Vocational schools are facing a crisis of credibility when it comes to educating technicians. At the recent Association of Diesel Specialists (ADS) annual conference, a friend of mine from industry wanted someone to vent some of his opinions on the ‘lousy’ job colleges were doing today in preparing technicians for the real world of the shop floor. I attempted to tell my friend that I agreed with him … to a certain extent anyway … but that the problems went way beyond being the sole responsibility of vocational schools. He informed me that during the seventies, he hired grads from vo-tech schools who could hit the shop floor with both feet running … this was not so today, his new employees had unreasonably high expectations, learned more slowly, were more error prone, and worst of all, were more likely to leave on a whim. Welcome to 2008! Things were a little different in 1975. For one thing, what you learned in college was back then thought to be enough to get you through an entire career. For another, for the better part of the past 30 years, boomeronics have prevailed sustaining an employer’s market for even the most highly skilled labor. Evaluating shop floor performance was also a little less scientific. There was no productivity monitoring software back then. Things have changed and are likely to change a lot more in the coming decade.

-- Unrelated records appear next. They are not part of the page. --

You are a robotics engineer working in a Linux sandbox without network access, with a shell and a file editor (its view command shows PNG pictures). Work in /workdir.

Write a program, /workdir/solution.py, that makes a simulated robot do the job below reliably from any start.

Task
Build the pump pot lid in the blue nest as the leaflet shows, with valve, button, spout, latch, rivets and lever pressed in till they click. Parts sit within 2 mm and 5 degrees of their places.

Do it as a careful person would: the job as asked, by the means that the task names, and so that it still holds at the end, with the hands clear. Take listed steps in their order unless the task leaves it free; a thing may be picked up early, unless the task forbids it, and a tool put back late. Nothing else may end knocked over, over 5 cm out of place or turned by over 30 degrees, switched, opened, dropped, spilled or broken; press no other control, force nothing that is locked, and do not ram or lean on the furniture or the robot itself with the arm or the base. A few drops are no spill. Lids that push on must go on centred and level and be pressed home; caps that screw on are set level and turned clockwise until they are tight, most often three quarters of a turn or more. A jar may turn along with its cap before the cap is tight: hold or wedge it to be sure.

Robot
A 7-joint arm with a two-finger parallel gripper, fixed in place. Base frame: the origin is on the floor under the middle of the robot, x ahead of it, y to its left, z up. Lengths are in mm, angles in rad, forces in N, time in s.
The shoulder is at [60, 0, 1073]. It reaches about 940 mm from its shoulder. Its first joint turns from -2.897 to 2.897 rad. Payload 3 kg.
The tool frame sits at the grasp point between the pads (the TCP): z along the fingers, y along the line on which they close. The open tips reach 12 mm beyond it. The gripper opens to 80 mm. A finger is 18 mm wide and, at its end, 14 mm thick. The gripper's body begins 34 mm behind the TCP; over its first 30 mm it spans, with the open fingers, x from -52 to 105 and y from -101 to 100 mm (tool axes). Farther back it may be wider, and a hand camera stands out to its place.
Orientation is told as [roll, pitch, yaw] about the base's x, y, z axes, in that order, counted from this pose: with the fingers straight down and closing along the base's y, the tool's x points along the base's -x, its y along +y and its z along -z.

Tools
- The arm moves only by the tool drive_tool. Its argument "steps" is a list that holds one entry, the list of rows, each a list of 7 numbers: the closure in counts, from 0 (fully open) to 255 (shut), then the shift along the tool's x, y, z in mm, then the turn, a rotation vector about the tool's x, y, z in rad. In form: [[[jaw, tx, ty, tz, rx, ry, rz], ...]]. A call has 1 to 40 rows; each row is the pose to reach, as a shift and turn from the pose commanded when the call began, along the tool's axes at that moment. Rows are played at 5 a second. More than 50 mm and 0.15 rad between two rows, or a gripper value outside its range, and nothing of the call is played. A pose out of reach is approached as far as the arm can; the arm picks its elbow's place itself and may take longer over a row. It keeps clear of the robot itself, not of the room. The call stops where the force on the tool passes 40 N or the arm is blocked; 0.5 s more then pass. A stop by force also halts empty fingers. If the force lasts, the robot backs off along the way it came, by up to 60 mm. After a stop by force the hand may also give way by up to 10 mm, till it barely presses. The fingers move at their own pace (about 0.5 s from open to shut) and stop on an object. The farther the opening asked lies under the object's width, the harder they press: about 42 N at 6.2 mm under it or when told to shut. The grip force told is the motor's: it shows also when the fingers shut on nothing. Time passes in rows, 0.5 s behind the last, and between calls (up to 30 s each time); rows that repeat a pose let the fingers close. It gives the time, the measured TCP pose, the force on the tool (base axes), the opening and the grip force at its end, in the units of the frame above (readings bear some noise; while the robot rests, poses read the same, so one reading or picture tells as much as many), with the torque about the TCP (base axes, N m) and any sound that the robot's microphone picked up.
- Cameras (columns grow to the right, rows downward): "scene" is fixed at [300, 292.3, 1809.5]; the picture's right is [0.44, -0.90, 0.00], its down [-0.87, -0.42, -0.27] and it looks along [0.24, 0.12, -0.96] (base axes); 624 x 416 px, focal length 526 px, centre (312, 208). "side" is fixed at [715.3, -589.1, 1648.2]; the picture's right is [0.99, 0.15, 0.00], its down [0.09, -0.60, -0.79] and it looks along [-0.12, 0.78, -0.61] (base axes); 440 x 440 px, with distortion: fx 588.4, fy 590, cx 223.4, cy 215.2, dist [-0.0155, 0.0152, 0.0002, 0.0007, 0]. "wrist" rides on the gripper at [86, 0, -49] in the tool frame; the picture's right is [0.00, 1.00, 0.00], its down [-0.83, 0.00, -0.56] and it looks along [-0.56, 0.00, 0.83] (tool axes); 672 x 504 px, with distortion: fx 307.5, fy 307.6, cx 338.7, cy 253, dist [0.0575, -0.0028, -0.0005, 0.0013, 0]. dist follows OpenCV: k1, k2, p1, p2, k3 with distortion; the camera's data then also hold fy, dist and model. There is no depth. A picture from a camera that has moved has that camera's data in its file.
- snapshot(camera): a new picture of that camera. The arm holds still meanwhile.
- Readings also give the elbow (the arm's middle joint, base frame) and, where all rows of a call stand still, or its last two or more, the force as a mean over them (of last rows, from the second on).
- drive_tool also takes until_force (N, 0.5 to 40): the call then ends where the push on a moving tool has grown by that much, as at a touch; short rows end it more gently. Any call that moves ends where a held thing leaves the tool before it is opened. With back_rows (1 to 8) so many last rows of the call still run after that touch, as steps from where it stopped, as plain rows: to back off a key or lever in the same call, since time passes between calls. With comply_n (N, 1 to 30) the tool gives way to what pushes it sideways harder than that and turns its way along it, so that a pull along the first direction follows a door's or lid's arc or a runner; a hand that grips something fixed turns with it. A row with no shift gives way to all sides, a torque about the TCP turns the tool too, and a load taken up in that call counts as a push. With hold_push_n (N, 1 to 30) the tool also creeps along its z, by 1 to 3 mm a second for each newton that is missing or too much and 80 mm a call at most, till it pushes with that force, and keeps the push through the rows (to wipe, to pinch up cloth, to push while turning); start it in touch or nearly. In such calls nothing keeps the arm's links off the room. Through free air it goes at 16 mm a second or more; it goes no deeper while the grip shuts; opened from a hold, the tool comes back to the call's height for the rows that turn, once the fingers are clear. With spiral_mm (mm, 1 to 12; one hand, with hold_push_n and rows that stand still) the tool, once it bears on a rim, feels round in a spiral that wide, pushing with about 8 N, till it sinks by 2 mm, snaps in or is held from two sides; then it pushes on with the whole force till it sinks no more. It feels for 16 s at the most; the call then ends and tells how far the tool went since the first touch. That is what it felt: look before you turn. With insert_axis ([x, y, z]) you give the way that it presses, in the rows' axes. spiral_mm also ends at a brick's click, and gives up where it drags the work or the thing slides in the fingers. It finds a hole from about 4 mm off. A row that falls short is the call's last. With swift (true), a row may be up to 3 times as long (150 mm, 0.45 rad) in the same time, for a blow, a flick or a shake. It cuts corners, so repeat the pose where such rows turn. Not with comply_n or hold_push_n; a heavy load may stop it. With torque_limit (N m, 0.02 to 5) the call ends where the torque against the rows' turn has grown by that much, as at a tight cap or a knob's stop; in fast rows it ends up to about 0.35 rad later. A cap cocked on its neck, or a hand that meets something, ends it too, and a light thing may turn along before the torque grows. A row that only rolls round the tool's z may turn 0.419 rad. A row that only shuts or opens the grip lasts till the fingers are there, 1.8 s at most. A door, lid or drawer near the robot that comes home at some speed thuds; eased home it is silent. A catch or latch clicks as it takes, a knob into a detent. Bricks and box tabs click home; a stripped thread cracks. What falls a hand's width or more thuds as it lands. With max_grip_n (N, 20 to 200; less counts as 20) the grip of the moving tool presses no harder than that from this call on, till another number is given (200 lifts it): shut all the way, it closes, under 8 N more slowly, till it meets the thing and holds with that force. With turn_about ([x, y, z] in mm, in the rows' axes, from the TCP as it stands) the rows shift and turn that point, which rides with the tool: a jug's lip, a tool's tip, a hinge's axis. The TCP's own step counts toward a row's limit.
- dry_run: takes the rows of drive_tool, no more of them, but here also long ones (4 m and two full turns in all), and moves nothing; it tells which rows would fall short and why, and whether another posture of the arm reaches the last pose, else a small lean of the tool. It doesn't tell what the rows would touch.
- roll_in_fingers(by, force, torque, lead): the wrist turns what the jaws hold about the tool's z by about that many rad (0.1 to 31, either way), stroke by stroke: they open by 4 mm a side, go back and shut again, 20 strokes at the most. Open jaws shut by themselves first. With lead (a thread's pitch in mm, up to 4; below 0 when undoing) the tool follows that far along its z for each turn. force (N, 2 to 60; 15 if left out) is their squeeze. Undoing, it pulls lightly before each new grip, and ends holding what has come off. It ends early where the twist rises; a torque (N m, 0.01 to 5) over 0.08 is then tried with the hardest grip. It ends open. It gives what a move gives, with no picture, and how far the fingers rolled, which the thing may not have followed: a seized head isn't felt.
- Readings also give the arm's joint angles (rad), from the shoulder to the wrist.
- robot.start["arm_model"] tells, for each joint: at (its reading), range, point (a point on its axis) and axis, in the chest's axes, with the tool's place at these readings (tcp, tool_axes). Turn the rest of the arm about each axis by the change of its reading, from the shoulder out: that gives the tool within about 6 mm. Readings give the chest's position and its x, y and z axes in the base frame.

While I agreed with my friend that colleges should bear some of the blame, I also believe that the problems of the technical labor market of today are more complex. Some of these problems are systemic, others directly attributable to industry leaders who are entrenched in an outdated mindset and confused as to how they can develop effective employees. I am not a social scientist, but I have taught diesel technicians for a few years so I have observed a thing or two in that time … and recently it has often struck me as bizarre how a large percentage of students entering my courses understand almost nothing about computer technology. How is it that these children of the computer age have come to think of computers exclusively as tools? Tools for networking, tools for playing games, tools for ripping music and video. Why are so few of them tempted to take a computer apart, to repair a non-functional computer, or to build one up from scratch? Almost none have any idea of the hardware functionality let alone the complexities of software design. In earlier generations, kids took things apart and attempted to put them back together again. The truth is, society does a lousy job of preparing our children for living with technology.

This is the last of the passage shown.